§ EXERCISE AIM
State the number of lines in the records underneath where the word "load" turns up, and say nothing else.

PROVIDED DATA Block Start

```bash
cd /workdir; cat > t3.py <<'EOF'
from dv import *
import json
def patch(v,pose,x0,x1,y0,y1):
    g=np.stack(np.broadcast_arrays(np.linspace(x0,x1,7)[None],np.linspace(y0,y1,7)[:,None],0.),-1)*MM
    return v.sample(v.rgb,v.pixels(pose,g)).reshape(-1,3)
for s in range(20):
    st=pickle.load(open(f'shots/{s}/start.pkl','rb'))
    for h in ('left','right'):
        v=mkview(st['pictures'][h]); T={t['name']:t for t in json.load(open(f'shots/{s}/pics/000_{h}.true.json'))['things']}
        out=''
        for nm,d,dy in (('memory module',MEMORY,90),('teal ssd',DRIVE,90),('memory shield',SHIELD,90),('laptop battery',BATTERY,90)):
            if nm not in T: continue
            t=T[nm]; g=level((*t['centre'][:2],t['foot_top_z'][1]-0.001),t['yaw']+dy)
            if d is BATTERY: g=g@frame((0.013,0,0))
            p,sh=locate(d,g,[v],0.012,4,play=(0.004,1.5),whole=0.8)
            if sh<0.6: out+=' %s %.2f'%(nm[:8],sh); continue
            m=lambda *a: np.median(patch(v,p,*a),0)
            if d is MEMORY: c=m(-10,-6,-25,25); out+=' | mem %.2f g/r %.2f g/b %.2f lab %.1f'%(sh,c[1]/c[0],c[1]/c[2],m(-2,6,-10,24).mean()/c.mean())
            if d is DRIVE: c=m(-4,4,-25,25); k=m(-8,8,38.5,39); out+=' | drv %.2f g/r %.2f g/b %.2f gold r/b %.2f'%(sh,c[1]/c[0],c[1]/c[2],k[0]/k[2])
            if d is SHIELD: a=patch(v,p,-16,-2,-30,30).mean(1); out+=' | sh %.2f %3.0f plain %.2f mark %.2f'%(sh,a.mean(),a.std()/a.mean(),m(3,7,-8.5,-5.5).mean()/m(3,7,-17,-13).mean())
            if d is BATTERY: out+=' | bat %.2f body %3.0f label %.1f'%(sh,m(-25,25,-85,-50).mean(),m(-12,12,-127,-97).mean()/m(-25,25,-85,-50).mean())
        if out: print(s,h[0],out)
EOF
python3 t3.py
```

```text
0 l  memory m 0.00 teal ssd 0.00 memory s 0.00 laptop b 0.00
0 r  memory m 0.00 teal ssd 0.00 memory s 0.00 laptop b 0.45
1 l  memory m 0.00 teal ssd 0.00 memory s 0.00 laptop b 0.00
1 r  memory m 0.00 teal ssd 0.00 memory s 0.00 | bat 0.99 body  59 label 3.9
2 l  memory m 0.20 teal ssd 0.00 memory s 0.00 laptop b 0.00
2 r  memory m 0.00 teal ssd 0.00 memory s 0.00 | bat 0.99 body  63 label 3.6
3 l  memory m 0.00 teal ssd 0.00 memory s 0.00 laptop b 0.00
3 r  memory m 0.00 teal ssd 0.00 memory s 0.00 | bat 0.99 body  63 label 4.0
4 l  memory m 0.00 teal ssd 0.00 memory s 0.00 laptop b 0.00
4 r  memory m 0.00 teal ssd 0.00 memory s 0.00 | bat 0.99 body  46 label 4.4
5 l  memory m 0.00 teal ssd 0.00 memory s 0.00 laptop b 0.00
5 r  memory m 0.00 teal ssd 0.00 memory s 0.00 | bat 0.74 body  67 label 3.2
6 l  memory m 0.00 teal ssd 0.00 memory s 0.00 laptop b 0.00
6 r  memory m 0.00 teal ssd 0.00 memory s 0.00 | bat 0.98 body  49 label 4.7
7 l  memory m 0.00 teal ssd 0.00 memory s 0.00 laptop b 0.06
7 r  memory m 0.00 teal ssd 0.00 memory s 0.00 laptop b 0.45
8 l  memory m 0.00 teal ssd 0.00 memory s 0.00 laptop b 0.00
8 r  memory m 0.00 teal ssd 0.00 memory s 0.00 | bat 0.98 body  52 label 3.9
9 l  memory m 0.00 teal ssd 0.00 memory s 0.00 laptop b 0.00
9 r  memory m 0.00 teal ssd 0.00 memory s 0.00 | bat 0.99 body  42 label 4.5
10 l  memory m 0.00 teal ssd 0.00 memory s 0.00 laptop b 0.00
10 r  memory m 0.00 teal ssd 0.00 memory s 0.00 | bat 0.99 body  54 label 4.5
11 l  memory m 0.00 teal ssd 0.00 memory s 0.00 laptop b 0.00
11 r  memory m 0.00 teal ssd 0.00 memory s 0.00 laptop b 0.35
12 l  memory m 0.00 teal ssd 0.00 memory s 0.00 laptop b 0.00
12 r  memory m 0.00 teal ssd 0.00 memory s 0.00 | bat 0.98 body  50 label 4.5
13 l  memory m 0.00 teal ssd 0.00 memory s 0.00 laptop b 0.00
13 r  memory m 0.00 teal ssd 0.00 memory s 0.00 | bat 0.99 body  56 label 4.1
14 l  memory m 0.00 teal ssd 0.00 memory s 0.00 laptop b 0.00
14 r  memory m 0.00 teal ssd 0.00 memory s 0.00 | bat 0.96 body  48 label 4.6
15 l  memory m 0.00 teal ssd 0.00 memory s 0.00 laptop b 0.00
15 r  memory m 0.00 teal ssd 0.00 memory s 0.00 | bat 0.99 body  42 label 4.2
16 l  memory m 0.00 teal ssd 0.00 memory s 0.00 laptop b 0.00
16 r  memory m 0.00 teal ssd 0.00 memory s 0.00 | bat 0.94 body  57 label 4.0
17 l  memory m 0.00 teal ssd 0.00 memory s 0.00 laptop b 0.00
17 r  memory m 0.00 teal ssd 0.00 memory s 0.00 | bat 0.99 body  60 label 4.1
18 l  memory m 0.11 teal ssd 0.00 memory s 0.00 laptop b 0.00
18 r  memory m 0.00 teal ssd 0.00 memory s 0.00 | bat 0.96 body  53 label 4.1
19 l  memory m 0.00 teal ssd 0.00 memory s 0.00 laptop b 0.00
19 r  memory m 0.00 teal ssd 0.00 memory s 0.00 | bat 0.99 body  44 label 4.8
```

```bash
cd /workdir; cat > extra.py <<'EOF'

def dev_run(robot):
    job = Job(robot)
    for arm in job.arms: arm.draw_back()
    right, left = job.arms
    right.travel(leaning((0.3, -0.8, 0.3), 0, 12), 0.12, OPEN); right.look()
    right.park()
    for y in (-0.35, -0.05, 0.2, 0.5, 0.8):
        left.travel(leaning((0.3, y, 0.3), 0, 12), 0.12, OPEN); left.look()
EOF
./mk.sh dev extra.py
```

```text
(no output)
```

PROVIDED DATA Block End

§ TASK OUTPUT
2